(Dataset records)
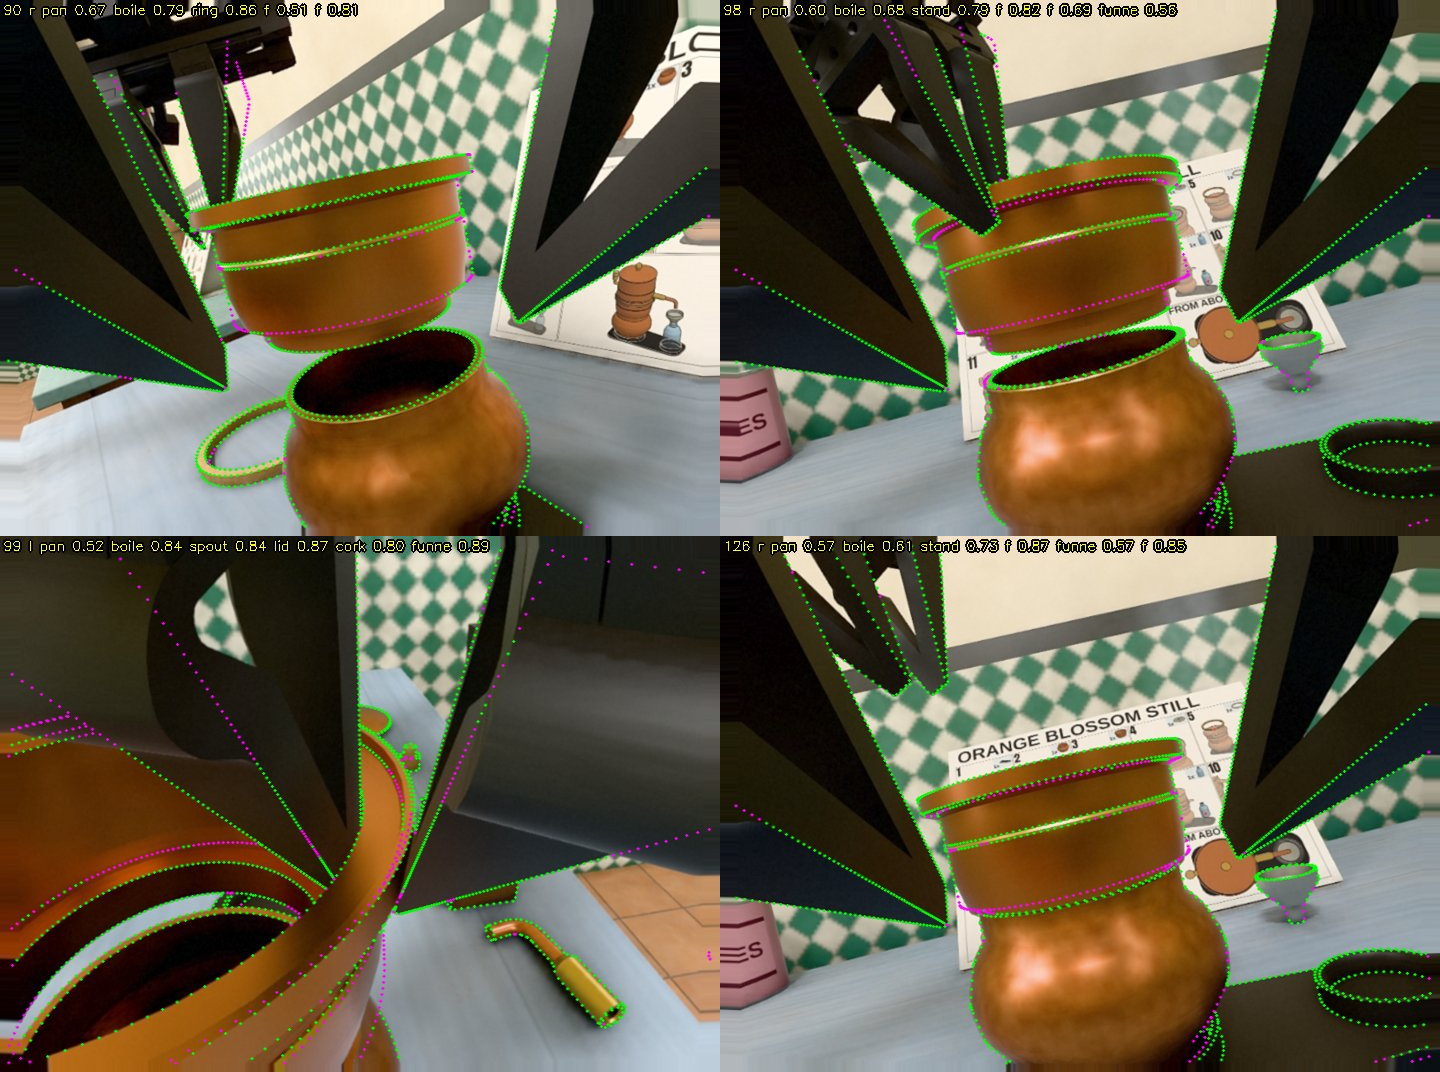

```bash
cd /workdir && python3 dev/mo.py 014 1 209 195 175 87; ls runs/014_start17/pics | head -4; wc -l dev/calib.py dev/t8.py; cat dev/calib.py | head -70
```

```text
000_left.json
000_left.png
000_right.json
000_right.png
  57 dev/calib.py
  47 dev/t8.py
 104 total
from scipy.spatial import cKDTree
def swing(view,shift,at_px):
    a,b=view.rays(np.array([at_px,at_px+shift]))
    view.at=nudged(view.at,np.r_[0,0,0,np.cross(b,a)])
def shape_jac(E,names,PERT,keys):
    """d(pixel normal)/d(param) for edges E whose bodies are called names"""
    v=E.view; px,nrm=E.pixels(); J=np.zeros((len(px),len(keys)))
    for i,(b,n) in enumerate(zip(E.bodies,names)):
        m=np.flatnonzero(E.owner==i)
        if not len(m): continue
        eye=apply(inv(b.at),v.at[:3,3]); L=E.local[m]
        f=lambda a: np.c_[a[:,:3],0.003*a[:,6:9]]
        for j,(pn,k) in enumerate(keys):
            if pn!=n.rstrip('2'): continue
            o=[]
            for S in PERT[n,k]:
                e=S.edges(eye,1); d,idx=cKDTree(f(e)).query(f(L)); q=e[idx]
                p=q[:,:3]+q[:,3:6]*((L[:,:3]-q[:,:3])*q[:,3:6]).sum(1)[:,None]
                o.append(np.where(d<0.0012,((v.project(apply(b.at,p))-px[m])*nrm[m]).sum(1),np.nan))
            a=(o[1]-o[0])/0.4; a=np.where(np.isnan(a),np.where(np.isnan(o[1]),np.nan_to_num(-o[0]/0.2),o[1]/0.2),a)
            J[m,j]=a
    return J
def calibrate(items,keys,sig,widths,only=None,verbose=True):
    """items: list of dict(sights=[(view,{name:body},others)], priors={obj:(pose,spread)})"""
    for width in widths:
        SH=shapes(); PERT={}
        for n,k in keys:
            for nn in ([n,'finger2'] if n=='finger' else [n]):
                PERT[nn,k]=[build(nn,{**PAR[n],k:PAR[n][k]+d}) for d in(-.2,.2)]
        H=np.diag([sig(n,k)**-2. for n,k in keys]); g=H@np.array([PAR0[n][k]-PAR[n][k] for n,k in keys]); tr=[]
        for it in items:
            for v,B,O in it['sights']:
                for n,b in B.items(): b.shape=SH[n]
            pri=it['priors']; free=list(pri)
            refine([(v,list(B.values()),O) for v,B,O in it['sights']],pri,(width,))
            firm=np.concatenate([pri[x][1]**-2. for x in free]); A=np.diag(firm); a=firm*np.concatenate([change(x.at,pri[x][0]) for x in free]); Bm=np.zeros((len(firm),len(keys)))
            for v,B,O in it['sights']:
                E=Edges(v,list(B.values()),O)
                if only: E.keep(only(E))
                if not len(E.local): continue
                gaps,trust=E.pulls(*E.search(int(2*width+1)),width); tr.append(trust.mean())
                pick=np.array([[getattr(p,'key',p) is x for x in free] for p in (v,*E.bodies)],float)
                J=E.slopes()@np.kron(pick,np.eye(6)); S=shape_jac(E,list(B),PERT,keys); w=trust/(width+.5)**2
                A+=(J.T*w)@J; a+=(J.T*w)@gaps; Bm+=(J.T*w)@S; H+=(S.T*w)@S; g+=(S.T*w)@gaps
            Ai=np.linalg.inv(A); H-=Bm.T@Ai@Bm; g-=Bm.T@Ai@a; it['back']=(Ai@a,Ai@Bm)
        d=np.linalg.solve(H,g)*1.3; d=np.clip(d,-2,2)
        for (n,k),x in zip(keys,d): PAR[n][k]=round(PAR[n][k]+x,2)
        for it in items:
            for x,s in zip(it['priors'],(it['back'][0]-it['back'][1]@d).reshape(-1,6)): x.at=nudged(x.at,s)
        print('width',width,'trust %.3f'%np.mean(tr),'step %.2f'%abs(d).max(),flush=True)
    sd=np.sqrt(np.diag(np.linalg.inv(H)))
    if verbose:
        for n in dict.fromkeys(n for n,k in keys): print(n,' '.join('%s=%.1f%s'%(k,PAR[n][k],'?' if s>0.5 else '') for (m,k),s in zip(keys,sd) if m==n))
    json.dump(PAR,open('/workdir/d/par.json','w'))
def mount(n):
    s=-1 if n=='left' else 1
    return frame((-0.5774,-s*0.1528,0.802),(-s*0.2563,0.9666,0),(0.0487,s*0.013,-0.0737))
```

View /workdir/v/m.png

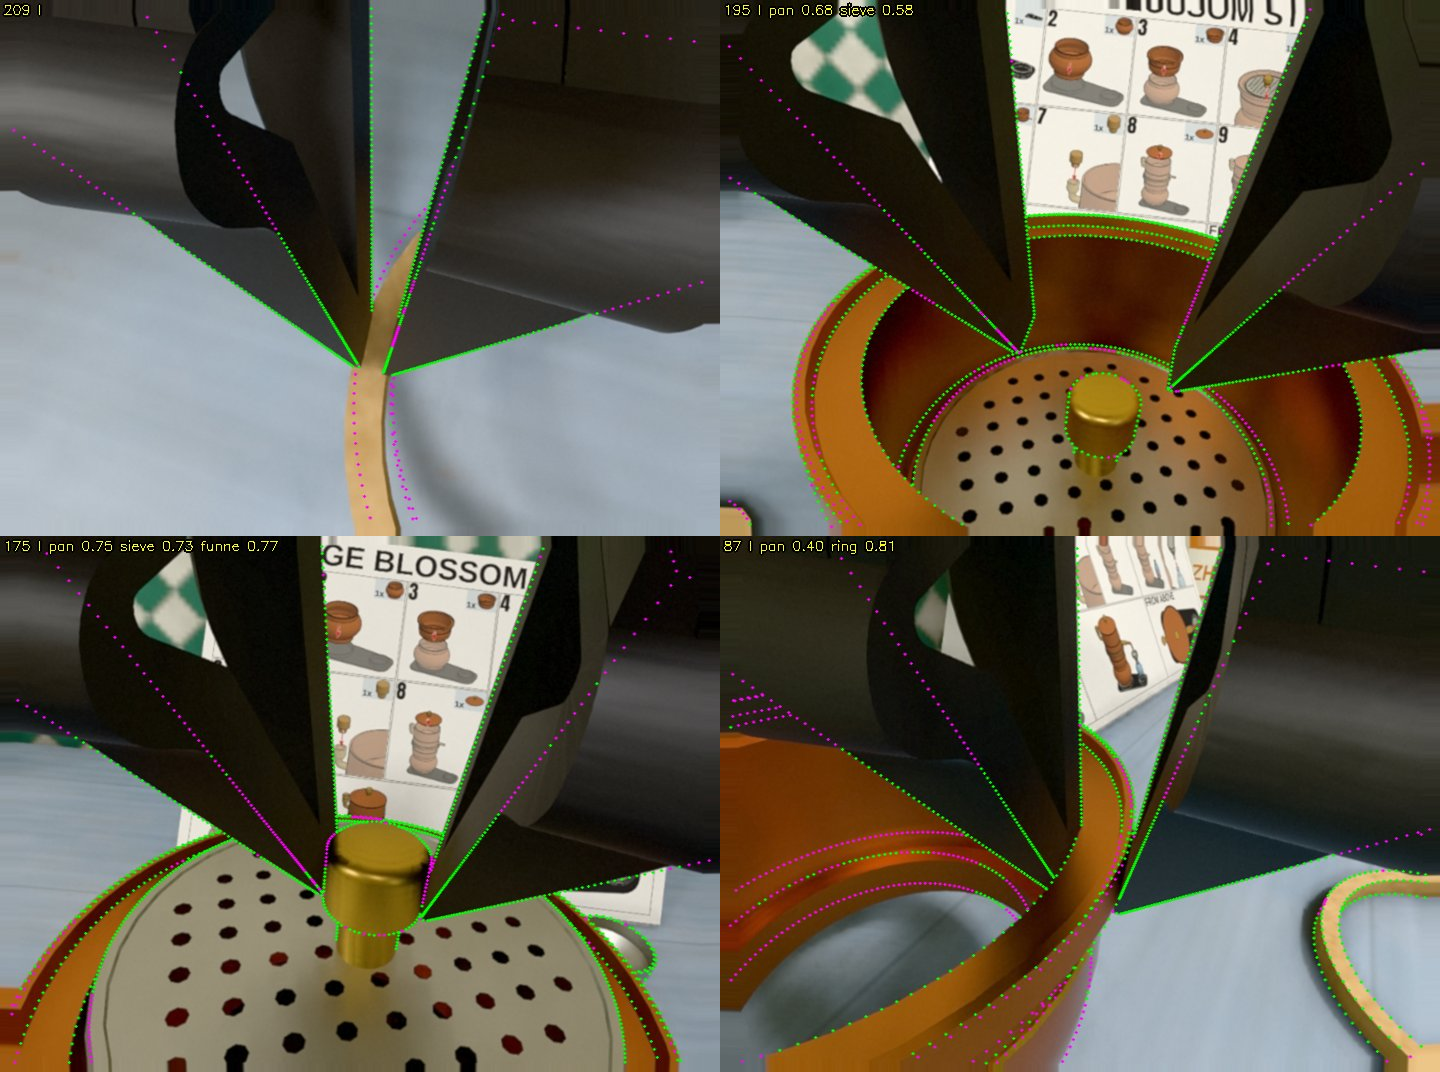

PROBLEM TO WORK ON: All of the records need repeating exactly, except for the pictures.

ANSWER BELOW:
```bash
cd /workdir && python3 dev/mo.py 014 1 209 195 175 87; ls runs/014_start17/pics | head -4; wc -l dev/calib.py dev/t8.py; cat dev/calib.py | head -70
```

```text
000_left.json
000_left.png
000_right.json
000_right.png
  57 dev/calib.py
  47 dev/t8.py
 104 total
from scipy.spatial import cKDTree
def swing(view,shift,at_px):
    a,b=view.rays(np.array([at_px,at_px+shift]))
    view.at=nudged(view.at,np.r_[0,0,0,np.cross(b,a)])
def shape_jac(E,names,PERT,keys):
    """d(pixel normal)/d(param) for edges E whose bodies are called names"""
    v=E.view; px,nrm=E.pixels(); J=np.zeros((len(px),len(keys)))
    for i,(b,n) in enumerate(zip(E.bodies,names)):
        m=np.flatnonzero(E.owner==i)
        if not len(m): continue
        eye=apply(inv(b.at),v.at[:3,3]); L=E.local[m]
        f=lambda a: np.c_[a[:,:3],0.003*a[:,6:9]]
        for j,(pn,k) in enumerate(keys):
            if pn!=n.rstrip('2'): continue
            o=[]
            for S in PERT[n,k]:
                e=S.edges(eye,1); d,idx=cKDTree(f(e)).query(f(L)); q=e[idx]
                p=q[:,:3]+q[:,3:6]*((L[:,:3]-q[:,:3])*q[:,3:6]).sum(1)[:,None]
                o.append(np.where(d<0.0012,((v.project(apply(b.at,p))-px[m])*nrm[m]).sum(1),np.nan))
            a=(o[1]-o[0])/0.4; a=np.where(np.isnan(a),np.where(np.isnan(o[1]),np.nan_to_num(-o[0]/0.2),o[1]/0.2),a)
            J[m,j]=a
    return J
def calibrate(items,keys,sig,widths,only=None,verbose=True):
    """items: list of dict(sights=[(view,{name:body},others)], priors={obj:(pose,spread)})"""
    for width in widths:
        SH=shapes(); PERT={}
        for n,k in keys:
            for nn in ([n,'finger2'] if n=='finger' else [n]):
                PERT[nn,k]=[build(nn,{**PAR[n],k:PAR[n][k]+d}) for d in(-.2,.2)]
        H=np.diag([sig(n,k)**-2. for n,k in keys]); g=H@np.array([PAR0[n][k]-PAR[n][k] for n,k in keys]); tr=[]
        for it in items:
            for v,B,O in it['sights']:
                for n,b in B.items(): b.shape=SH[n]
            pri=it['priors']; free=list(pri)
            refine([(v,list(B.values()),O) for v,B,O in it['sights']],pri,(width,))
            firm=np.concatenate([pri[x][1]**-2. for x in free]); A=np.diag(firm); a=firm*np.concatenate([change(x.at,pri[x][0]) for x in free]); Bm=np.zeros((len(firm),len(keys)))
            for v,B,O in it['sights']:
                E=Edges(v,list(B.values()),O)
                if only: E.keep(only(E))
                if not len(E.local): continue
                gaps,trust=E.pulls(*E.search(int(2*width+1)),width); tr.append(trust.mean())
                pick=np.array([[getattr(p,'key',p) is x for x in free] for p in (v,*E.bodies)],float)
                J=E.slopes()@np.kron(pick,np.eye(6)); S=shape_jac(E,list(B),PERT,keys); w=trust/(width+.5)**2
                A+=(J.T*w)@J; a+=(J.T*w)@gaps; Bm+=(J.T*w)@S; H+=(S.T*w)@S; g+=(S.T*w)@gaps
            Ai=np.linalg.inv(A); H-=Bm.T@Ai@Bm; g-=Bm.T@Ai@a; it['back']=(Ai@a,Ai@Bm)
        d=np.linalg.solve(H,g)*1.3; d=np.clip(d,-2,2)
        for (n,k),x in zip(keys,d): PAR[n][k]=round(PAR[n][k]+x,2)
        for it in items:
            for x,s in zip(it['priors'],(it['back'][0]-it['back'][1]@d).reshape(-1,6)): x.at=nudged(x.at,s)
        print('width',width,'trust %.3f'%np.mean(tr),'step %.2f'%abs(d).max(),flush=True)
    sd=np.sqrt(np.diag(np.linalg.inv(H)))
    if verbose:
        for n in dict.fromkeys(n for n,k in keys): print(n,' '.join('%s=%.1f%s'%(k,PAR[n][k],'?' if s>0.5 else '') for (m,k),s in zip(keys,sd) if m==n))
    json.dump(PAR,open('/workdir/d/par.json','w'))
def mount(n):
    s=-1 if n=='left' else 1
    return frame((-0.5774,-s*0.1528,0.802),(-s*0.2563,0.9666,0),(0.0487,s*0.013,-0.0737))
```

View /workdir/v/m.png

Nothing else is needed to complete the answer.